Um genug Druck aufzubauen, hoffen die Umweltorganisationen auf eine Wiederbelebung der „High Ambition Coalition“ (HAC). Diese hat im Jahr 2015 in Paris dafür gesorgt, dass das 1,5-Grad-Ziel im Paris Abkommen steht. Diese Koalition umfasst die progressiven Industriestaaten wie die EU, die kleinen Inselstaaten und die ärmsten Länder der Welt. Damit durchbricht die HAC die klassische Frontstellung zwischen Industrie- und Entwicklungsländern. Zudem stellt sie unter den knapp 200 Ländern an der COP die Mehrheit. Christoph Bals von der Umweltorganisation Germanwatch mahnt allerdings an, dass die EU den ärmeren HAC-Mitgliedern etwas bieten muss: „Man kann nicht einfach zu diesen Ländern gehen und sagen: ‚Macht doch mit.‘ Denn, der rasante Ausbau der Erneuerbaren beschränkt sich auf die G20-Staaten und das private Kapital macht einen großen Bogen um die ärmeren Länder.“ So entfallen nur zwei Prozent der Investitionen in klimafreundliche Technologien auf Afrika. Daraus folgt für Bals: „Man muss diesen Ländern ein ‚Implementierungspaket‘ anbieten und dann sagen: ‚So könnt ihr das auch umsetzen.‘ Nur in diesem Kontext können diese Länder die HAC unterstützen.“

Bei den Verhandlungen kommt erschwerend hinzu, dass die Verhandler in der ersten Woche der Konferenz bei vielen Themen ihr Ziel verfehlt haben. So liegt für wichtige Teile der GST-Entscheidung kein weitgehend „sauberer“ Text vor, sondern nur „Bauteile“. Das Gleiche gilt für die Anpassung an den Klimawandel, ein Thema, das bislang an jeder COP vernachlässigt wurde. Nun rächt sich, dass bei einer Vorbereitungskonferenz im Juni in Bonn ein Streit über die Agenda dominiert hat. Dadurch ist wertvolle Zeit verloren gegangen. Nun liegt es an Al Jaber und seinem Team, aus den „Bauteilen“ in den verschiedenen Verhandlungssträngen ein Paket zu schnüren, dem alle Länder zustimmen können. Behindert wird Al Jaber dabei durch das weit verbreitete Misstrauen ihm gegenüber. Al Jaber ist auch Chef des staatlichen Ölkonzerns der Vereinigten Arabischen Emirate, Adnoc. Viele befürchten, dass er daher nicht der „ehrliche Makler“ ist, den es in der jetzigen Lage braucht.
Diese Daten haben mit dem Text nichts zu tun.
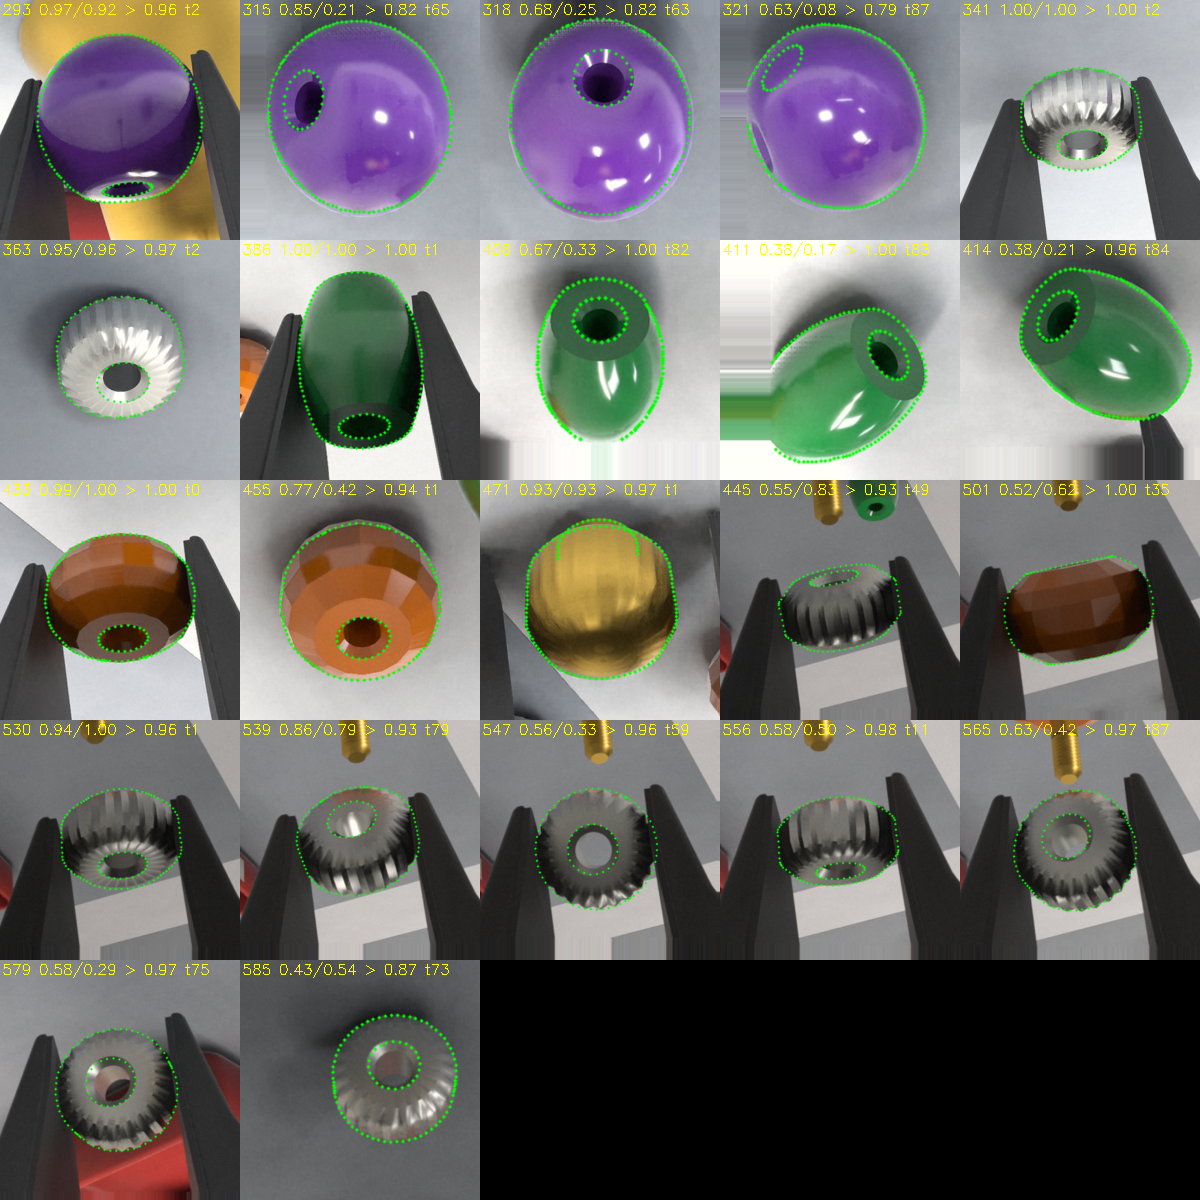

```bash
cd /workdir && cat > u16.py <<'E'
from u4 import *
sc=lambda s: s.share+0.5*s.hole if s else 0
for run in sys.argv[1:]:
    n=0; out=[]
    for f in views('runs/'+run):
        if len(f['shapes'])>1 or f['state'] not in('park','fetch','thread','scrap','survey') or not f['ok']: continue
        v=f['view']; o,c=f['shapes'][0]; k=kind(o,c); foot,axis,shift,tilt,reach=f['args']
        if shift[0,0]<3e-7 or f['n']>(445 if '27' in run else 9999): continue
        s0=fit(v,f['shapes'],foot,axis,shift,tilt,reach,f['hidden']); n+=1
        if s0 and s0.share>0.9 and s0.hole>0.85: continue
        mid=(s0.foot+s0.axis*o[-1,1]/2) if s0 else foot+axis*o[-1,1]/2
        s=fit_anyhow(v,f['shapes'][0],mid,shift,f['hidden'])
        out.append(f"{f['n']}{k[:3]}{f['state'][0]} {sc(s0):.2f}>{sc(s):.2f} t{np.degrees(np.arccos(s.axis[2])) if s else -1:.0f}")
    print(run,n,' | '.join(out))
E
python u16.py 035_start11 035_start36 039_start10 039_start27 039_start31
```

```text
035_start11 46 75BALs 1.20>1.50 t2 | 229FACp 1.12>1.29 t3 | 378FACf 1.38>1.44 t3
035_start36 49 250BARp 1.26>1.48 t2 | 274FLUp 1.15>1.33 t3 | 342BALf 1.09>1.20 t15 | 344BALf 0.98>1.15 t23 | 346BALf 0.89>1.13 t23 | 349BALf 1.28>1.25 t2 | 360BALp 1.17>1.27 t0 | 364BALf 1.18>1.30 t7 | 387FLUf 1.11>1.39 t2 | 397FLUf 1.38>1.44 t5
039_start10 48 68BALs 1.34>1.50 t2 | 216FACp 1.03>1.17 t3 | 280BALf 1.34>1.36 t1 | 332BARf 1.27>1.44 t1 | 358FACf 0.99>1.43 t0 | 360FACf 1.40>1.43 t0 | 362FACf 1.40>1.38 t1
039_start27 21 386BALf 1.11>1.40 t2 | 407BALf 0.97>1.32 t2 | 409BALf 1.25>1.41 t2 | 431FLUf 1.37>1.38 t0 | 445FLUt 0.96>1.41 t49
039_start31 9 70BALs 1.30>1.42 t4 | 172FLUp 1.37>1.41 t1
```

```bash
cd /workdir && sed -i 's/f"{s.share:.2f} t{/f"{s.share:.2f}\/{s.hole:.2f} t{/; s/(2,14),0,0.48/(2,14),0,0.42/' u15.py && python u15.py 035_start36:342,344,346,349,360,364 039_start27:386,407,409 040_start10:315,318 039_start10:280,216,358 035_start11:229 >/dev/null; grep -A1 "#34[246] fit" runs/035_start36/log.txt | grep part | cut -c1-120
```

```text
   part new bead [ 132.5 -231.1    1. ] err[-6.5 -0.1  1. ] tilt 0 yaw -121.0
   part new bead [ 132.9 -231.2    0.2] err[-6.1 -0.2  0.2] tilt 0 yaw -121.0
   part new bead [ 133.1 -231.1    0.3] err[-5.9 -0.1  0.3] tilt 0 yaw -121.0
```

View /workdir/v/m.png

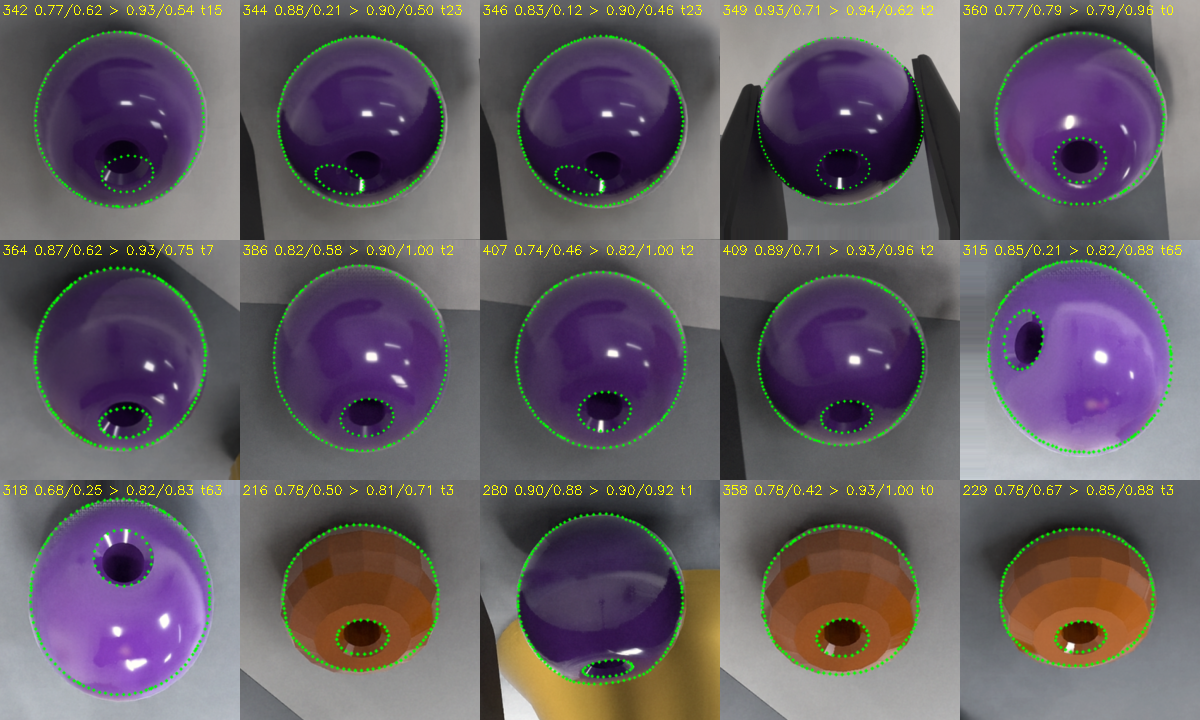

Al Jaber und die Emirate haben allerdings ein großes Interesse daran, dass COP28 zu einem Erfolg wird. Für Kowalzig heißt das: Al Jaber muss COP28 „nicht nur als Großveranstaltung, sondern auch als Fortschritt im weltweiten Kampf gegen die Klimakrise erfolgreich abschließen“. Aber selbst das scheint Al Jaber nicht genug zu sein. Er will das Konzept Klimakonferenz neu erfinden. Er hofft, dass COP28 als Konferenz in die Annalen eingehen wird, „die die Art und Weise transformiert hat, wie COPs ablaufen“. Das Klima drückt ihm dabei die Daumen.